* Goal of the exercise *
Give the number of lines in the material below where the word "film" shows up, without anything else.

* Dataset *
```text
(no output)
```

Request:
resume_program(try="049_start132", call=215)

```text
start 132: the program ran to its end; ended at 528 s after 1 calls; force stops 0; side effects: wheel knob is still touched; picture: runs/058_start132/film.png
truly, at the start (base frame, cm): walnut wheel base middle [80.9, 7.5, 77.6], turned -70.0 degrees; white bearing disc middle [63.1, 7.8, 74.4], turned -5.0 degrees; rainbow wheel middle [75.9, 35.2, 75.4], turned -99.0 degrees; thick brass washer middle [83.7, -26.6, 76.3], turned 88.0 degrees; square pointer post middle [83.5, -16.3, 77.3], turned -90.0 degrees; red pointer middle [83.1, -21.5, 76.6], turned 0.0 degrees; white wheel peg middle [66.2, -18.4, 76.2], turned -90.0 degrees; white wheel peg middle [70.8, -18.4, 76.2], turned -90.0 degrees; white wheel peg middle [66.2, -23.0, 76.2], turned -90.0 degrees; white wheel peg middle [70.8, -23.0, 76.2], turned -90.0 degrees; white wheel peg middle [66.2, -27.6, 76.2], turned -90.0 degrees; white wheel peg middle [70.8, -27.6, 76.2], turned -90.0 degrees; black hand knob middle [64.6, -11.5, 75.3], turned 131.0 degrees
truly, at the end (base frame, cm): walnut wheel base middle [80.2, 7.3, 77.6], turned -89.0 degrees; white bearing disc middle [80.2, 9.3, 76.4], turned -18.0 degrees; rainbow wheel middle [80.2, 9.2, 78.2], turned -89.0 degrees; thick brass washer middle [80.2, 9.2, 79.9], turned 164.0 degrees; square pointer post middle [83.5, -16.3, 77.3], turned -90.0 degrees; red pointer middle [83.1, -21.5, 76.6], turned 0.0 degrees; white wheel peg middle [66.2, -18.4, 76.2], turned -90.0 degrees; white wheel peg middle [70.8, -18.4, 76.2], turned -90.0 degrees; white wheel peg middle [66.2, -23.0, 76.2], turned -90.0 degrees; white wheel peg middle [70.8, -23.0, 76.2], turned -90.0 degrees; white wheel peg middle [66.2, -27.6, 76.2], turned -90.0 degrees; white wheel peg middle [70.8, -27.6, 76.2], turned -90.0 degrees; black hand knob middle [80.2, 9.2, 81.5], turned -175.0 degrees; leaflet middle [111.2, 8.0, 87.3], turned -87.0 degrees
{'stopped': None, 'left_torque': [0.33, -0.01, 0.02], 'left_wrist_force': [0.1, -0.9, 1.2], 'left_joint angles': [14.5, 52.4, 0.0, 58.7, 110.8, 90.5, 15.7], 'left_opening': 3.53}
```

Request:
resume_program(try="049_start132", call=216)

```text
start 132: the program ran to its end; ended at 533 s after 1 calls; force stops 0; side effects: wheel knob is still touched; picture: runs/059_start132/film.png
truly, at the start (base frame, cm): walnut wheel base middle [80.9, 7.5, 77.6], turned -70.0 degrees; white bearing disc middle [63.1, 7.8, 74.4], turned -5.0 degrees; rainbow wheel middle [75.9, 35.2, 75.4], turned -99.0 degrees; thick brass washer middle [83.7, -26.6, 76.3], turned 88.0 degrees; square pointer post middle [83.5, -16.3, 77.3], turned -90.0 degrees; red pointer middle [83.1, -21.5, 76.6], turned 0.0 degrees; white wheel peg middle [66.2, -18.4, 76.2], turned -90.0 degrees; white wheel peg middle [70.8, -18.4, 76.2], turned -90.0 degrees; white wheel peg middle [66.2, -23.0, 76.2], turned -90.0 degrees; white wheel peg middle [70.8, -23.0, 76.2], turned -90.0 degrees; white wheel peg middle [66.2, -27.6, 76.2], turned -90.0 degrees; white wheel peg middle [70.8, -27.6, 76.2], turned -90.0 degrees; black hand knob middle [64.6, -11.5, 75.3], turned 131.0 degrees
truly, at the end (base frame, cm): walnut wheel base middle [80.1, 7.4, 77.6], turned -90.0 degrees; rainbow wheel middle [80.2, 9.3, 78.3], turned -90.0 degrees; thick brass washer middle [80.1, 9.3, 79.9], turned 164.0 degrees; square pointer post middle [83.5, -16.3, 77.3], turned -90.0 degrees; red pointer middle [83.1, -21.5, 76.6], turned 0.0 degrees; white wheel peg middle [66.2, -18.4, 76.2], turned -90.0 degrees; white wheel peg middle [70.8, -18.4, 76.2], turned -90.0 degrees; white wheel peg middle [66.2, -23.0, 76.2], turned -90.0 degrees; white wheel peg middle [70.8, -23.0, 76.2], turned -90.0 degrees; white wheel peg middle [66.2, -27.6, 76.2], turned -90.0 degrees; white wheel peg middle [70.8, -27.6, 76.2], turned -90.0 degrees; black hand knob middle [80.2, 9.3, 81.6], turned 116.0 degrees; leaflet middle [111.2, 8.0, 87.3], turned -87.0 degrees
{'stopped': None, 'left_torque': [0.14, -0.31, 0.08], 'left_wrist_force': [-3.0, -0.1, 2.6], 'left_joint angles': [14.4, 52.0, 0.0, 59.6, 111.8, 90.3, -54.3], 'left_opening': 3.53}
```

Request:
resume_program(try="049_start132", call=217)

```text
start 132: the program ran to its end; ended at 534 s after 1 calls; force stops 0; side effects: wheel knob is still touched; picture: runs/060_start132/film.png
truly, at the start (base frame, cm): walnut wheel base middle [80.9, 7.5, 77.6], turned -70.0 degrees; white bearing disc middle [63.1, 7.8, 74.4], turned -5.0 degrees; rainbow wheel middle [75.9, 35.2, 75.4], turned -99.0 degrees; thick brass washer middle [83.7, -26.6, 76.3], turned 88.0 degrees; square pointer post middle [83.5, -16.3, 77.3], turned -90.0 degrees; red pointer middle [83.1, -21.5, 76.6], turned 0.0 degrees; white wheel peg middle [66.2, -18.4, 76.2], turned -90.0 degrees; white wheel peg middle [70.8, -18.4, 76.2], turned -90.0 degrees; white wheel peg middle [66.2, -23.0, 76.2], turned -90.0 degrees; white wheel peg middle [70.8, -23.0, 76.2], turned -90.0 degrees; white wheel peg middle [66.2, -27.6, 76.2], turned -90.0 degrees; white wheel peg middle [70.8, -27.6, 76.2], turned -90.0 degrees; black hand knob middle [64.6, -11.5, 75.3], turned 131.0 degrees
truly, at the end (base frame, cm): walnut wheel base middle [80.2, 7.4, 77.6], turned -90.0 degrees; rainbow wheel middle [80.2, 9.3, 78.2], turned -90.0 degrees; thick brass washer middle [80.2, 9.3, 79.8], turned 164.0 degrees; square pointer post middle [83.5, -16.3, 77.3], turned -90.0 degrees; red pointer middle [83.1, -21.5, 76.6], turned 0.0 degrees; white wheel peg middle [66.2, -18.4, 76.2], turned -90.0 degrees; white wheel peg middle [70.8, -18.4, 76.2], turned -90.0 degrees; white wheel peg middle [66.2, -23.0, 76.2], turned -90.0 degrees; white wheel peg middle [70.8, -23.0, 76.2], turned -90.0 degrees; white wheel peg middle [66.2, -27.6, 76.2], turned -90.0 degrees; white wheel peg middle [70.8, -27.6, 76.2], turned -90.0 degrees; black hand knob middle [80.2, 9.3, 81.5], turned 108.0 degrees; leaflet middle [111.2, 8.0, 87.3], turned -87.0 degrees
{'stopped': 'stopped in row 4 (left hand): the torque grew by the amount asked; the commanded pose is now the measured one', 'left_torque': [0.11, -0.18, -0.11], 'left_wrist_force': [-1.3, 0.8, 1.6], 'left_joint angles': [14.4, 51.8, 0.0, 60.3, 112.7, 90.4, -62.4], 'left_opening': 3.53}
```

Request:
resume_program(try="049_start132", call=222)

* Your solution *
3